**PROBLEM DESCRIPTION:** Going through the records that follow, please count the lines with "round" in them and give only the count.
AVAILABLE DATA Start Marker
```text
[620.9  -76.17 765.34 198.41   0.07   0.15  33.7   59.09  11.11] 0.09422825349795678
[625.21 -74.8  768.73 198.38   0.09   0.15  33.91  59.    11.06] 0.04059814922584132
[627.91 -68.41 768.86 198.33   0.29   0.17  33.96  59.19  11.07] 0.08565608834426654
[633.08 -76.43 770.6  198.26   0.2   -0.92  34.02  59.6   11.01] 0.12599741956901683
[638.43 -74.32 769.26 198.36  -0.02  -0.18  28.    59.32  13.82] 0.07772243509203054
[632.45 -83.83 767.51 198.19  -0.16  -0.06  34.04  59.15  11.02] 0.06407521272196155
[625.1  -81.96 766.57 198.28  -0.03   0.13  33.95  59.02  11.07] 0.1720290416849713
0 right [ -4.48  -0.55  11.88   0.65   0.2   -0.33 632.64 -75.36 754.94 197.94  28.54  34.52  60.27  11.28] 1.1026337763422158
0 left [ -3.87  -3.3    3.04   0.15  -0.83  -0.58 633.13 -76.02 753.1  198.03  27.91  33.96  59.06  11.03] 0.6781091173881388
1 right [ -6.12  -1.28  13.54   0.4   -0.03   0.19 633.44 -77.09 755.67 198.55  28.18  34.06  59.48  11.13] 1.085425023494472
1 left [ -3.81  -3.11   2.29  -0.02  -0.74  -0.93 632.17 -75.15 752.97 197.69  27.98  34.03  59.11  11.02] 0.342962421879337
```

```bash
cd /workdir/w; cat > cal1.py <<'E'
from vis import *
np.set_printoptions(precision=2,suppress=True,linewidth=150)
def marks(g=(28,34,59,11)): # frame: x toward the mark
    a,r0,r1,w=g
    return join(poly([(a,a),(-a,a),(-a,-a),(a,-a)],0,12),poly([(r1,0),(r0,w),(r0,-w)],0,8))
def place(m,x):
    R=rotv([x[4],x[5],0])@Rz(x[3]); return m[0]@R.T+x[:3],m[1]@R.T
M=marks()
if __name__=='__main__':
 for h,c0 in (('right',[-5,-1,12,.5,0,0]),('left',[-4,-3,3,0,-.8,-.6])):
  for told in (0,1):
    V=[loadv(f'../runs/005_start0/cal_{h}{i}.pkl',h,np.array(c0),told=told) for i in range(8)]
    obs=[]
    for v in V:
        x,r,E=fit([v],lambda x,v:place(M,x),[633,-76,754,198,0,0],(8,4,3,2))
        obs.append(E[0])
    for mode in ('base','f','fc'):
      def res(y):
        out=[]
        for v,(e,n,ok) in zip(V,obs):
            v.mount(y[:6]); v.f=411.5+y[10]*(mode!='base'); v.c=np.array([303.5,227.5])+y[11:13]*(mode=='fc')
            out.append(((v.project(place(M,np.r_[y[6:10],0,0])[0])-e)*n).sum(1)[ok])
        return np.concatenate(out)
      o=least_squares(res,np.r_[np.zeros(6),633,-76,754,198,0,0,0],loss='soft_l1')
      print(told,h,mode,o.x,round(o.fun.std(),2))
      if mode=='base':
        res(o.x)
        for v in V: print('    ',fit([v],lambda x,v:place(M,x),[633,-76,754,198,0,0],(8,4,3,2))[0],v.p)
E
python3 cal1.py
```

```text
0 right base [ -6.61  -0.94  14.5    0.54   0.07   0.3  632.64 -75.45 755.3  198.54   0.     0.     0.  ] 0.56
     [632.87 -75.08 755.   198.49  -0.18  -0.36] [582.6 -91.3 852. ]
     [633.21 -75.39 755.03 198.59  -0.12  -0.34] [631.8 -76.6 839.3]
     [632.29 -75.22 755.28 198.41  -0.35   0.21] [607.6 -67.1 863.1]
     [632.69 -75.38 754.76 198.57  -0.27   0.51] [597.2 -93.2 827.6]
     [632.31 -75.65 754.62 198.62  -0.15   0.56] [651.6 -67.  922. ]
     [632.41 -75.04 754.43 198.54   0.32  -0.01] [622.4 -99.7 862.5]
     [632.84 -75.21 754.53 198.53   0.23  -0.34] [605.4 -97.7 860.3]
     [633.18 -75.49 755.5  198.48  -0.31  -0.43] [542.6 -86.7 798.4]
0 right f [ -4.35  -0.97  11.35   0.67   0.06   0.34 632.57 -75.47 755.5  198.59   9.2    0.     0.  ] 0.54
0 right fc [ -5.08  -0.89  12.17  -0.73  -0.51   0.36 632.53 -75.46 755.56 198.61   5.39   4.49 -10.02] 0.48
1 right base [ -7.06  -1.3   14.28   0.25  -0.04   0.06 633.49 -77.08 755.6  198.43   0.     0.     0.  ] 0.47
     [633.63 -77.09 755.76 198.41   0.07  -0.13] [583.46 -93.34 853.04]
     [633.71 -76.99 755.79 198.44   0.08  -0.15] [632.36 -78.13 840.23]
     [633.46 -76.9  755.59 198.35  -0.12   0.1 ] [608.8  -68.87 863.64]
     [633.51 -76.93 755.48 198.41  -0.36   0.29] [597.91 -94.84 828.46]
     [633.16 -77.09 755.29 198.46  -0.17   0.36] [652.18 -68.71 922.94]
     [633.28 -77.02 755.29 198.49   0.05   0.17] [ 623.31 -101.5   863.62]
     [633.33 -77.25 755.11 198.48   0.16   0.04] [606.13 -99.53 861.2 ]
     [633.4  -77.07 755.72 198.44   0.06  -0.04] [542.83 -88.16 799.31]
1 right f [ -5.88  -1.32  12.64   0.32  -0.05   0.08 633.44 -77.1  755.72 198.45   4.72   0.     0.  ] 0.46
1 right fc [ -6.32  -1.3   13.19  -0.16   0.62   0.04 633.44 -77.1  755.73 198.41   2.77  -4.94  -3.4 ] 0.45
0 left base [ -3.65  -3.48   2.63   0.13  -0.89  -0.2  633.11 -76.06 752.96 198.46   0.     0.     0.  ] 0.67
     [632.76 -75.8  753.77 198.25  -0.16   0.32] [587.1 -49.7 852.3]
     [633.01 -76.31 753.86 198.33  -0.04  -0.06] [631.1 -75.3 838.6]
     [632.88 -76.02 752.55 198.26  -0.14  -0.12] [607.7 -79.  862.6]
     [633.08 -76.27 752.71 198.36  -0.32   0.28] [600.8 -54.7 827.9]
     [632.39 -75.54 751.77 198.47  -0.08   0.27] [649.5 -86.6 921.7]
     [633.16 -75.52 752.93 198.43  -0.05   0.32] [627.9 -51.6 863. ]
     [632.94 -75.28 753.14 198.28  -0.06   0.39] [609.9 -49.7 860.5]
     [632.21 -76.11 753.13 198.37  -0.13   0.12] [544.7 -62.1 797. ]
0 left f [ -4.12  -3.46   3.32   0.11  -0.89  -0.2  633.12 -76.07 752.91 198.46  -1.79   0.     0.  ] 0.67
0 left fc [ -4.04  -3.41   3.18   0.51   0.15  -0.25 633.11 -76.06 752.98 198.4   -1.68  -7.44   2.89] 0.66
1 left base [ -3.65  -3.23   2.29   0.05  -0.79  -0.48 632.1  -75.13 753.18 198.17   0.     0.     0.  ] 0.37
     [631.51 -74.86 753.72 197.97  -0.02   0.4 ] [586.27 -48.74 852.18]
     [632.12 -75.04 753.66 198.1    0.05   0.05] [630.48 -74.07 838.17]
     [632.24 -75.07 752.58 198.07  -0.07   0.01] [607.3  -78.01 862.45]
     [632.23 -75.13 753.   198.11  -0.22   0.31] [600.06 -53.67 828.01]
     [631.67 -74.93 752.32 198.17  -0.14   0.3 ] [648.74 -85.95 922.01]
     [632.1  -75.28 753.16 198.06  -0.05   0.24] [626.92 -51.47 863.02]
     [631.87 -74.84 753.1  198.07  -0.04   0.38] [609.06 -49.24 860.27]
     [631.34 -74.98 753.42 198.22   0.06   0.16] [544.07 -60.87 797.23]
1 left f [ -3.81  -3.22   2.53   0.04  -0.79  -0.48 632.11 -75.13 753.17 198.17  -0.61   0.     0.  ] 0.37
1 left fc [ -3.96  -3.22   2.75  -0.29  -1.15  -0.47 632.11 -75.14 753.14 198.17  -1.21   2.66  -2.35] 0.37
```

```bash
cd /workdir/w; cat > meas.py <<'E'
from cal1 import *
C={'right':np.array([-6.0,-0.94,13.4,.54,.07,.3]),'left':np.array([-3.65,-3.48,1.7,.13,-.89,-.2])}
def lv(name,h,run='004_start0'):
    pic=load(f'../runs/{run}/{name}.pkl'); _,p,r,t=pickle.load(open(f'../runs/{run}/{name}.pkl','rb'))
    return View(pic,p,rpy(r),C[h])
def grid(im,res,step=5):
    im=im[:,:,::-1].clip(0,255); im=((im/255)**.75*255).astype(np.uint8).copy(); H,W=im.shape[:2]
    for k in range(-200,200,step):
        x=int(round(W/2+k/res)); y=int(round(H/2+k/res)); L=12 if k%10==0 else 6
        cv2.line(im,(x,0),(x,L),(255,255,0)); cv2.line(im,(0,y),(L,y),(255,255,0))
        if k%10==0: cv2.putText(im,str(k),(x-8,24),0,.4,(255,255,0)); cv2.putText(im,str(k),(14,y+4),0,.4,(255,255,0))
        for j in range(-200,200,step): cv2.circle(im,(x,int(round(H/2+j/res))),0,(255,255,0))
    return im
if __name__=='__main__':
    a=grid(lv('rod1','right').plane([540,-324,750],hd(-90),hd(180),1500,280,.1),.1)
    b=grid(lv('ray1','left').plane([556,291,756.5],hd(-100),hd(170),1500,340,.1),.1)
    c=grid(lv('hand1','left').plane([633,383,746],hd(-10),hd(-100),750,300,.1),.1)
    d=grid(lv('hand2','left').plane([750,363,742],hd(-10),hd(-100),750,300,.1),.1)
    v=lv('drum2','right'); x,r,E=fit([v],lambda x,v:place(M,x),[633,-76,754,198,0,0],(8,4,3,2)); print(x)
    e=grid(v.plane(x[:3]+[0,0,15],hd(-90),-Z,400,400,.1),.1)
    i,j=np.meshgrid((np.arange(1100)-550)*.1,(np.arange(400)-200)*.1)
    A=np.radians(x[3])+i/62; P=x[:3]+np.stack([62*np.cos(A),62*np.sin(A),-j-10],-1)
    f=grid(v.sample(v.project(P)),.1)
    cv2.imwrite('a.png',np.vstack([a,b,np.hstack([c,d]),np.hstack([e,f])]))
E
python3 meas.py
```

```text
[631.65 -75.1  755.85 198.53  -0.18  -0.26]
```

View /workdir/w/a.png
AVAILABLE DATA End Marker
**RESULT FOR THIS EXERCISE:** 3